Authors: Jeffrey Overstreet
Jordam wrapped one hand around the grip of a shield, another around his spear. He had fought upon this bridge before. It had not gone well.
The stranger was a beastman not unlike himself—large, apelike, with a jutting jaw, a hound’s nose, and powerful arms. And he could see now that the beastman would not attack them. It had collapsed on the bridge, sick and wounded as if it had barely escaped from a battle. It moaned and feebly groped at the air beside Jordam’s head as they passed beneath the dark span.
“What did it say?” Cal-raven whispered beneath the blanket.
Jordam did not answer. He only stood and sniffed the air, his ears twitching as if searching for some kind of news in the hush.
A few hours later, the moonlight a sickly yellow through the ever-present haze, Cal-raven took cover again to escape the bombardment of heavy, droning insects.
“Jordam,” he asked, “do you really think we can get the prisoners out?”
“Bel’s plan—boats. rrFlat, hidden boats. Row them up the river at night. O-raya’s boy can get prisoners to the boats. Underground. Not many Cent Regus there. But dangerous. rrMust work fast.”
“Are you sure these other beastmen will help us?”
“Some,” he said. “Weak beastmen. Bad legs from too many lashings. Can’t run. But good arms. rrRow hard. Treasure promised them freedom. They like O-raya’s colors. Makes them think the Treasure is more powerful than the chieftain.”

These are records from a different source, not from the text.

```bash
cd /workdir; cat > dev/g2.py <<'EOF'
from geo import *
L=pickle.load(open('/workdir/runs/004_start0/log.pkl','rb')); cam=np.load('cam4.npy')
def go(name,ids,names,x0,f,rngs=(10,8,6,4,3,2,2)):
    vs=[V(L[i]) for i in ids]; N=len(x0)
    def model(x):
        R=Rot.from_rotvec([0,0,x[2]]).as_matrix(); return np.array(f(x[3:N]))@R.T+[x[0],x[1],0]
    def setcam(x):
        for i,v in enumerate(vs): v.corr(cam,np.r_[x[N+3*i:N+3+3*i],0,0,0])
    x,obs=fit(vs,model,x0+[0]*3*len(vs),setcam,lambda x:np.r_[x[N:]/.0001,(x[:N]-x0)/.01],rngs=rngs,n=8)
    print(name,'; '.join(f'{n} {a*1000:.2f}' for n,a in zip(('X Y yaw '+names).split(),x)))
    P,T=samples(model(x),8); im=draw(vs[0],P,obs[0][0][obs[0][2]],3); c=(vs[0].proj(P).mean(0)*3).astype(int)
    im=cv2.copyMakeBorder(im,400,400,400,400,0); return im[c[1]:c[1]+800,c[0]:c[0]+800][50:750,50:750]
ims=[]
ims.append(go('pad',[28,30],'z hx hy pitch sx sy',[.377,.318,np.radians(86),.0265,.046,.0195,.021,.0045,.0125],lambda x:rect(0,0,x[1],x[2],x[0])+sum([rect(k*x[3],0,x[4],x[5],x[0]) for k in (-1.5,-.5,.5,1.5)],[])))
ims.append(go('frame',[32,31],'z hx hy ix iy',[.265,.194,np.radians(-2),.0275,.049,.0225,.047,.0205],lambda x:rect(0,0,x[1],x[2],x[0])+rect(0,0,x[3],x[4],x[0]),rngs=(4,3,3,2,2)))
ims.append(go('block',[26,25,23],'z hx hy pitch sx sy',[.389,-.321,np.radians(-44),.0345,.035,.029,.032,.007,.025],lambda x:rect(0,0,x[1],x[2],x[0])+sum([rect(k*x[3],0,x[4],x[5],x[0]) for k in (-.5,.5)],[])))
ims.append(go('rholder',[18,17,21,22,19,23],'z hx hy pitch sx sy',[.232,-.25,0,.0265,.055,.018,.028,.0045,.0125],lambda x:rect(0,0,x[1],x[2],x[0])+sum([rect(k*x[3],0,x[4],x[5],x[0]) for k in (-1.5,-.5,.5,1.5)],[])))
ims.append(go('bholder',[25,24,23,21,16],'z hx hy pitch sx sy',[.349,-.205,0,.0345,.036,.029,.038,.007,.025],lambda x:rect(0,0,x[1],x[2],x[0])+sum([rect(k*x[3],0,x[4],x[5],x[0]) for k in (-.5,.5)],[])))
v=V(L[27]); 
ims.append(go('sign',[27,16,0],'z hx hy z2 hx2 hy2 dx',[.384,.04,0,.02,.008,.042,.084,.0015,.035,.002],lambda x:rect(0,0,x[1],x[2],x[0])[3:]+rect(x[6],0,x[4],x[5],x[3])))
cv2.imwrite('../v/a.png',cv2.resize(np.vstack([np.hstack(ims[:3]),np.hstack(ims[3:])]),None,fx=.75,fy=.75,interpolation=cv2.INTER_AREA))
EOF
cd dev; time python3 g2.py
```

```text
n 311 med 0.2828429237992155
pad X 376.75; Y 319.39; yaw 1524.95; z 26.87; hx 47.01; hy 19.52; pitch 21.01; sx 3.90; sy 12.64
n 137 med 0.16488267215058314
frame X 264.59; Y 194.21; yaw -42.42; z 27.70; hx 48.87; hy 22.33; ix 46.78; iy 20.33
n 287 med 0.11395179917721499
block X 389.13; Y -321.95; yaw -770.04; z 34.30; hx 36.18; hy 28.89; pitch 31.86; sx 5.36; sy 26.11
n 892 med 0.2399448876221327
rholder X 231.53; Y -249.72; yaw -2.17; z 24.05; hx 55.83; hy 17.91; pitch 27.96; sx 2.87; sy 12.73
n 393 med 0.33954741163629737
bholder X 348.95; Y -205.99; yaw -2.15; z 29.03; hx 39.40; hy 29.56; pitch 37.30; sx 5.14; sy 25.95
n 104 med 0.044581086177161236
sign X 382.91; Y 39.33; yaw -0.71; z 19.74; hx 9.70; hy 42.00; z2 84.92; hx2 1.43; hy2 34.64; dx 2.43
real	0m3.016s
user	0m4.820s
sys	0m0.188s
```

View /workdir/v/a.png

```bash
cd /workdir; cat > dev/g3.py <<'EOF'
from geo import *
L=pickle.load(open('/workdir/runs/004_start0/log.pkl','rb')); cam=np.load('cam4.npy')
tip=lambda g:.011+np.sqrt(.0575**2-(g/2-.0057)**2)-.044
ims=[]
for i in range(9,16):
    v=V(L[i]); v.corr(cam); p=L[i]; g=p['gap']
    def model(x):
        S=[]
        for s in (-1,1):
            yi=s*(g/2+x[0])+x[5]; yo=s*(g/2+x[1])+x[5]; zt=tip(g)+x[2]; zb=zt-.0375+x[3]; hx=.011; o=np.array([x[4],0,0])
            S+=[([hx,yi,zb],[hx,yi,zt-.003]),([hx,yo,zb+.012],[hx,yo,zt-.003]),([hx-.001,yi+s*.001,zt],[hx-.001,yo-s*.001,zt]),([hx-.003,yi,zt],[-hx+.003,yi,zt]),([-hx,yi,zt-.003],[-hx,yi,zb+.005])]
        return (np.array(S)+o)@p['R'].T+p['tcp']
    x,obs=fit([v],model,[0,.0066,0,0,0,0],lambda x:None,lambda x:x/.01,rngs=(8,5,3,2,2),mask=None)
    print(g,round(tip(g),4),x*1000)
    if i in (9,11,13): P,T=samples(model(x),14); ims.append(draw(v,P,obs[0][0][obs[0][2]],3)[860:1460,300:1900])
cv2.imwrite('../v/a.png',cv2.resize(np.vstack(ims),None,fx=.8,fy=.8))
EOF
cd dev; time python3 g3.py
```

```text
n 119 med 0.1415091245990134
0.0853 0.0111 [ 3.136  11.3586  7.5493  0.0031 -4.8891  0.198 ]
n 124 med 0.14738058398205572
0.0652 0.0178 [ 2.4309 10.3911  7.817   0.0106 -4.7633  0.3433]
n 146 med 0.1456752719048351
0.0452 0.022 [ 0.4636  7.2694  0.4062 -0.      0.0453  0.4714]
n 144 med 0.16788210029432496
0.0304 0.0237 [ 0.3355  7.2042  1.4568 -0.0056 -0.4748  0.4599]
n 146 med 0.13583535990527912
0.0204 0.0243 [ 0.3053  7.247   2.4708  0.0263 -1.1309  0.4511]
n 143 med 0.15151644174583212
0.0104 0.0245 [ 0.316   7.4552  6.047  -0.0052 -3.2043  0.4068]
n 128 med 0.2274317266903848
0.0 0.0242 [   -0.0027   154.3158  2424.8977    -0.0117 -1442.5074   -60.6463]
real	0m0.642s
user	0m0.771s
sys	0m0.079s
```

“Auralia’s colors—you have some of them there, in the Core?”
“You will see.” Jordam scratched at his arm.
“What is happening to you?”
Jordam shrugged. “Change.”
Deep in the Core, Jordam could move among the chieftain’s servants without being questioned or suspected. None of them seemed to recognize him as one of those four brothers who had caused such trouble for the chieftain during the last winter. He still smelled like the Cent Regus, so long as
he layered himself in their reeking, rotting skins and cloaks. He still spoke like them to his own kind, even if he whispered in careful, clumsy Common to the slaves.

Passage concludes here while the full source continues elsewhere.